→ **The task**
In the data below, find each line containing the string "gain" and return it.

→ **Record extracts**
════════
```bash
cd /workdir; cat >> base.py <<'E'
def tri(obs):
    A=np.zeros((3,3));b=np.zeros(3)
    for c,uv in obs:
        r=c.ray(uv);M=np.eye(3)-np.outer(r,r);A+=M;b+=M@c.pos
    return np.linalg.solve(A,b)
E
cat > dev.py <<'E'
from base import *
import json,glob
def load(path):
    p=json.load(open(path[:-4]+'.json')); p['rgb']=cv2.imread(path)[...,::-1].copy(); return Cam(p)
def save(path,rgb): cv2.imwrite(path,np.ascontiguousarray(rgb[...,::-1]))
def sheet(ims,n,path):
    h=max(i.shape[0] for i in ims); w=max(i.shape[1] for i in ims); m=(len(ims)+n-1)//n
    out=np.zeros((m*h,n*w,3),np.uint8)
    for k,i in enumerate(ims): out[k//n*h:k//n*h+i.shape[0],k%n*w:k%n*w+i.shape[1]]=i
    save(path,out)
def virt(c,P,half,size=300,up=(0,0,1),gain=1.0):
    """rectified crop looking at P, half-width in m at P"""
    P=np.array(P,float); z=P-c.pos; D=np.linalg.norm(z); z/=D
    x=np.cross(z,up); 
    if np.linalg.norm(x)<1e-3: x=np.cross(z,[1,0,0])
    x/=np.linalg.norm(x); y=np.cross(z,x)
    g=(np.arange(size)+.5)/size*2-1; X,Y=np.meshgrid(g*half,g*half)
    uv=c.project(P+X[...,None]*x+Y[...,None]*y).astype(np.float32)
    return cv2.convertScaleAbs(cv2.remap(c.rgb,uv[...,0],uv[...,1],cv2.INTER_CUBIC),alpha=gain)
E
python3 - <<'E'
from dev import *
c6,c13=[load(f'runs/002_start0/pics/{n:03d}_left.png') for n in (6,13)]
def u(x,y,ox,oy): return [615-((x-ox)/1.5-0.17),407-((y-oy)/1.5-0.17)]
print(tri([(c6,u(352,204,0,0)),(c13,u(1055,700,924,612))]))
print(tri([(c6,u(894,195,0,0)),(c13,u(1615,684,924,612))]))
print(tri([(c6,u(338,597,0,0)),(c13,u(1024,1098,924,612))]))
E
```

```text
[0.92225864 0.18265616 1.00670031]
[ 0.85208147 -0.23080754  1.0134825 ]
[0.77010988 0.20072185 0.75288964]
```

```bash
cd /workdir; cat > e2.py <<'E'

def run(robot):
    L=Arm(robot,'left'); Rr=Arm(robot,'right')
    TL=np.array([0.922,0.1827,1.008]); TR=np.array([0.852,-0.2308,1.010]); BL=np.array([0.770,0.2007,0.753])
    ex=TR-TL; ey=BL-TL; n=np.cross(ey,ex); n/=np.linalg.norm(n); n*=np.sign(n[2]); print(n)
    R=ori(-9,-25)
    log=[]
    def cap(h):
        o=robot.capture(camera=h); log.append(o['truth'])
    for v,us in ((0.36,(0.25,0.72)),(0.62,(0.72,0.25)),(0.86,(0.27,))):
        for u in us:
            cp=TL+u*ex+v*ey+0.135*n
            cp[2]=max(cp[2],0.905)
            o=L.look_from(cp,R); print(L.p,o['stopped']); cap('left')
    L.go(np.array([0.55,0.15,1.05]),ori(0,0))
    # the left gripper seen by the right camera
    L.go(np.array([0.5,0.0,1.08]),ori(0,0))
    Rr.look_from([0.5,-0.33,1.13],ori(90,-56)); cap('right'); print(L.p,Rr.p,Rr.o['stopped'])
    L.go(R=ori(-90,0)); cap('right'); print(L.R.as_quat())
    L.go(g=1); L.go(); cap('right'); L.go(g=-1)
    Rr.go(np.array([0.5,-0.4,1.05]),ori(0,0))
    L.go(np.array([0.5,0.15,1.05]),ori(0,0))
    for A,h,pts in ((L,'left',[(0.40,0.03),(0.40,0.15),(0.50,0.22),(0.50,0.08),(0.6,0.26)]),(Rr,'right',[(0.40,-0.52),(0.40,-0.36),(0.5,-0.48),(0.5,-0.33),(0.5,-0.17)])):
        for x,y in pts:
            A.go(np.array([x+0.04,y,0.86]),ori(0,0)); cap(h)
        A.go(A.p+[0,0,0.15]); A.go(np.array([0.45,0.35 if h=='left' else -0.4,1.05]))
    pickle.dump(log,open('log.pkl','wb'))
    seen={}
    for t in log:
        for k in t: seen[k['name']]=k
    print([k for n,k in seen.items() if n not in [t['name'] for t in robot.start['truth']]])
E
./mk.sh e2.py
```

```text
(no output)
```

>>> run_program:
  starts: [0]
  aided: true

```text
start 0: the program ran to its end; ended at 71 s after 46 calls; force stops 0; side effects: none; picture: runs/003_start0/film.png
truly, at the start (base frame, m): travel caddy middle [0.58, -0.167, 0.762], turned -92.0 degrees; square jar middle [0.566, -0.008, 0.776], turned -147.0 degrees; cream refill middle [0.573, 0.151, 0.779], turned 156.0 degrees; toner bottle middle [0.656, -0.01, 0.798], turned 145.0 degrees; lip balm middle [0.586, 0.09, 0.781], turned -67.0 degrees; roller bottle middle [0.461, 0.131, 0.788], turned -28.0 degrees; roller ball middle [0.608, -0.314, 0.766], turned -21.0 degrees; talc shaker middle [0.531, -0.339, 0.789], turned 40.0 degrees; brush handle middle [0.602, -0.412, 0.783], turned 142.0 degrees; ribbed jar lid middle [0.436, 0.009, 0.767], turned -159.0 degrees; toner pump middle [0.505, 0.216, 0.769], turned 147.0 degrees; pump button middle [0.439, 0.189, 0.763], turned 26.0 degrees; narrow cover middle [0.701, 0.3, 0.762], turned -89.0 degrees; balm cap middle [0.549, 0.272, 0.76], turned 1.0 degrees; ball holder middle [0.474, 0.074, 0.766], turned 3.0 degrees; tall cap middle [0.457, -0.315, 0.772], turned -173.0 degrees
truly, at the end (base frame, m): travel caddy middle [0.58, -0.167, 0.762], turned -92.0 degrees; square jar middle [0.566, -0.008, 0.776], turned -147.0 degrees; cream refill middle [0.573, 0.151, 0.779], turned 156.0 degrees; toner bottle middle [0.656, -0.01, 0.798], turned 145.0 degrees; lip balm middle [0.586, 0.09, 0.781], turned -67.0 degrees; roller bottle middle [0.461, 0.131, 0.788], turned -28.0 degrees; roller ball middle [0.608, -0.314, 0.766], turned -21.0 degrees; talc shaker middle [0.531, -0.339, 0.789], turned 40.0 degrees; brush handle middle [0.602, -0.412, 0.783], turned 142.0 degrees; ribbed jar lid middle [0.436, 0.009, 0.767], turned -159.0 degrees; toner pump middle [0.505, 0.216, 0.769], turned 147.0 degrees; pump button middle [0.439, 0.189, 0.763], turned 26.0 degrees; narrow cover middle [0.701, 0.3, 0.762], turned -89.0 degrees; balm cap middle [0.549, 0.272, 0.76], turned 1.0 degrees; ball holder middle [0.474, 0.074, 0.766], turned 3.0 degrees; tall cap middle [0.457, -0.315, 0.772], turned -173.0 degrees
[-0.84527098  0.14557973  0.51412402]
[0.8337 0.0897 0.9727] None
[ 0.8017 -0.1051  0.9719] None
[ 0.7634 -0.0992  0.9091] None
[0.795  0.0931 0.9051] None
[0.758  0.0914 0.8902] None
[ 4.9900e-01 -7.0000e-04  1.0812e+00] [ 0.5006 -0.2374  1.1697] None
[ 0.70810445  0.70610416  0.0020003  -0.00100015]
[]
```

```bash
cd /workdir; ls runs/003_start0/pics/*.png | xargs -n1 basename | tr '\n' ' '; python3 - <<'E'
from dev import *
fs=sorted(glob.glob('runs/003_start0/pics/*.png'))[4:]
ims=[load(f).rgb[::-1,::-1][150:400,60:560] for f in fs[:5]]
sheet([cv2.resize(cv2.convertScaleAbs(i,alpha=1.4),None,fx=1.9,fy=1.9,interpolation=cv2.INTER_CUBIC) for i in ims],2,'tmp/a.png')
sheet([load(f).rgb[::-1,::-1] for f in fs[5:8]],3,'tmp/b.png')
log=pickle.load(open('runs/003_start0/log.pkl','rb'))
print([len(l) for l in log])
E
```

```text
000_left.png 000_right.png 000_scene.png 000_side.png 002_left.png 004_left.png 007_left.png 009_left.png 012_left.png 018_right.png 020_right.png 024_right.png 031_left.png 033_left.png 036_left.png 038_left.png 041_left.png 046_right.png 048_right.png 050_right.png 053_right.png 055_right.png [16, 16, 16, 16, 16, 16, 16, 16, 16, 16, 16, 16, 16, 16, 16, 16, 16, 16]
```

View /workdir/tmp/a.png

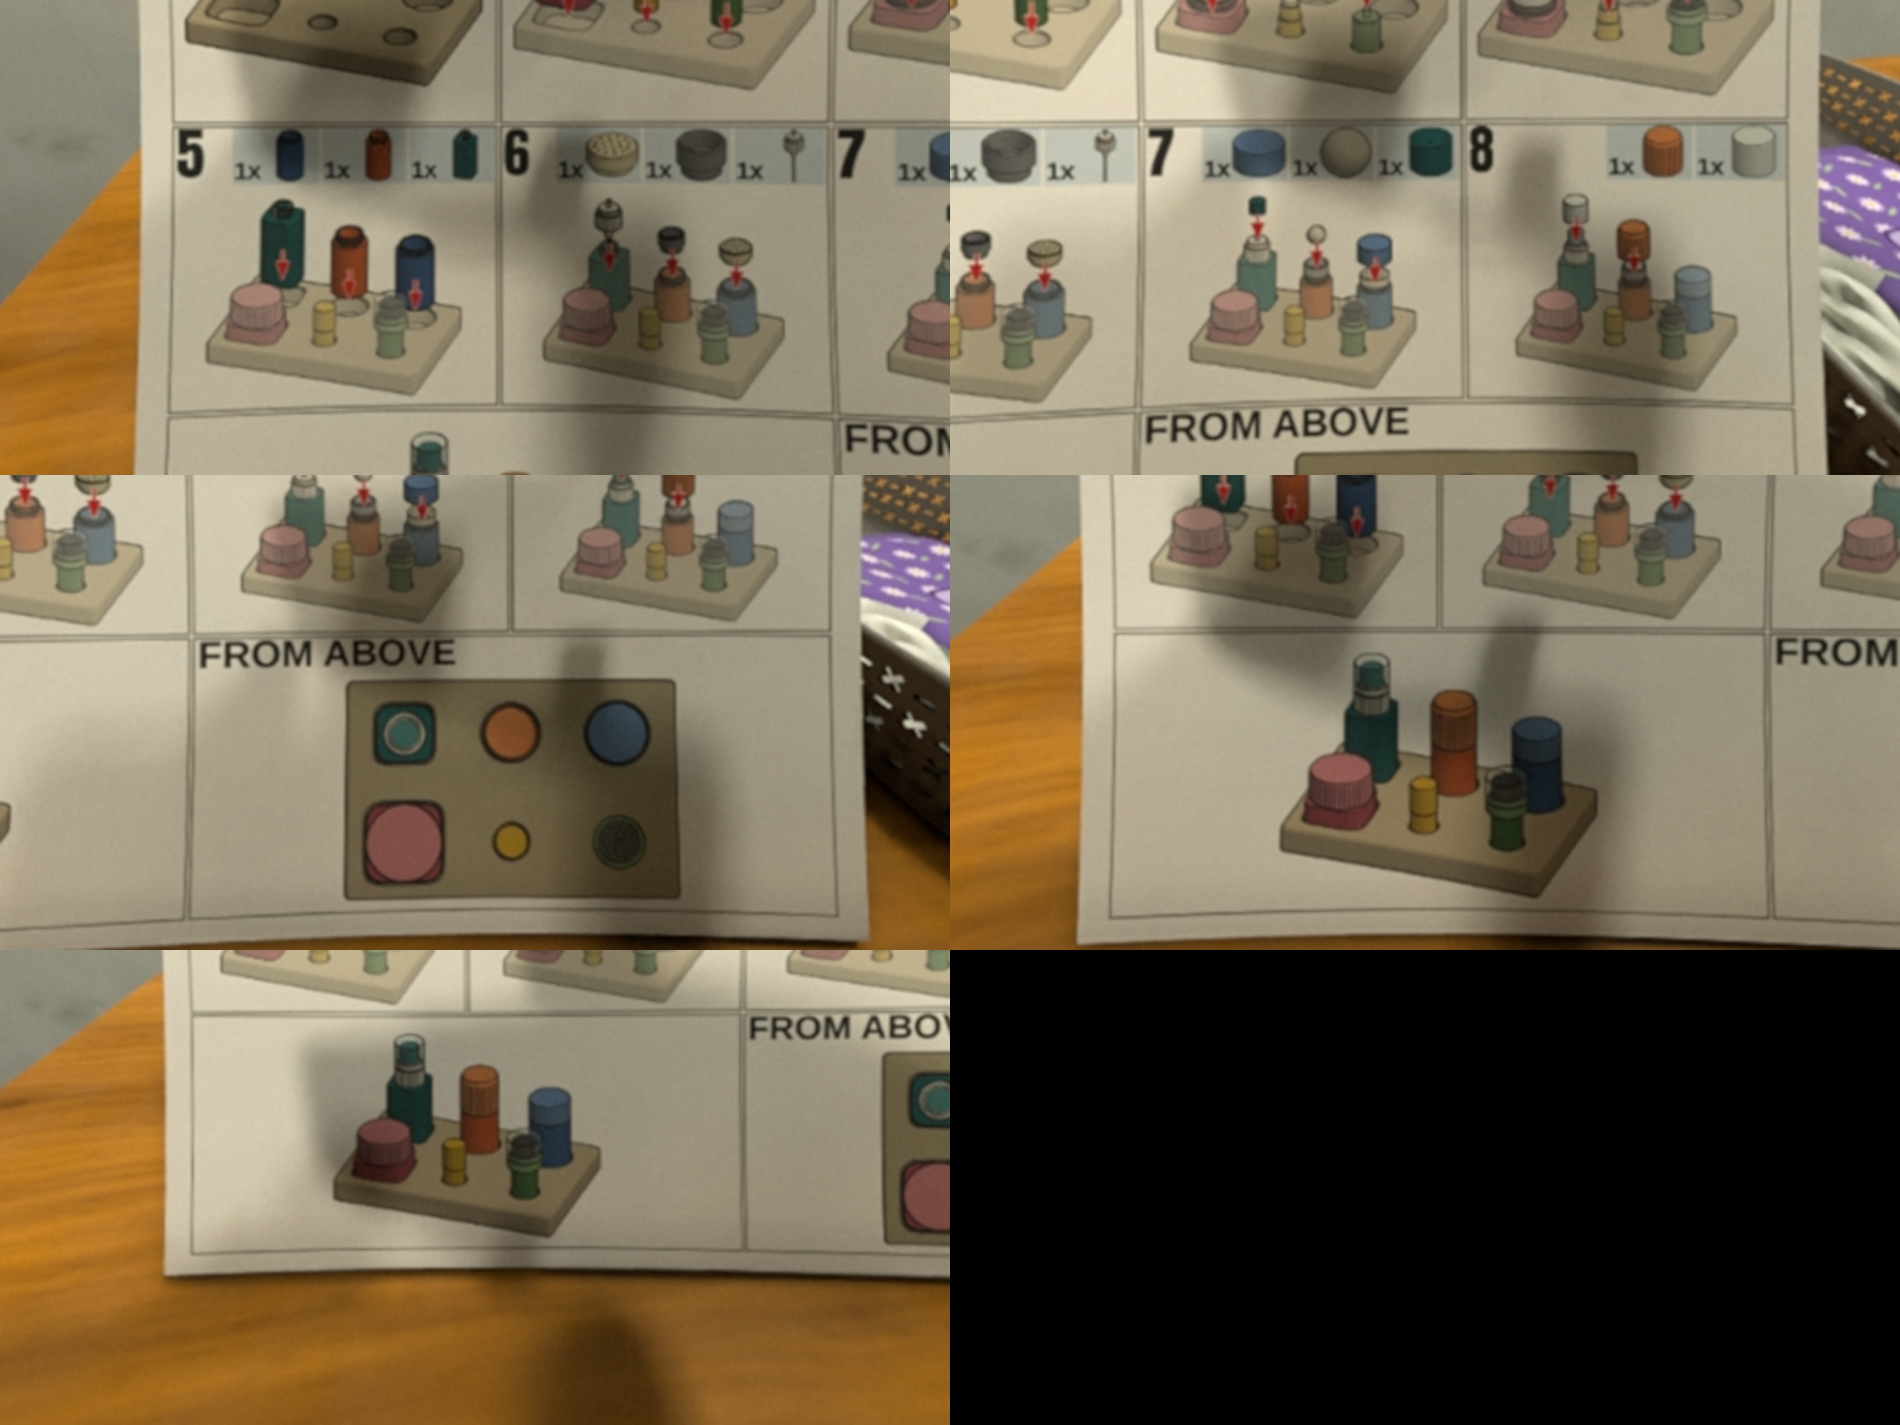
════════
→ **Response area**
def virt(c,P,half,size=300,up=(0,0,1),gain=1.0):
    return cv2.convertScaleAbs(cv2.remap(c.rgb,uv[...,0],uv[...,1],cv2.INTER_CUBIC),alpha=gain)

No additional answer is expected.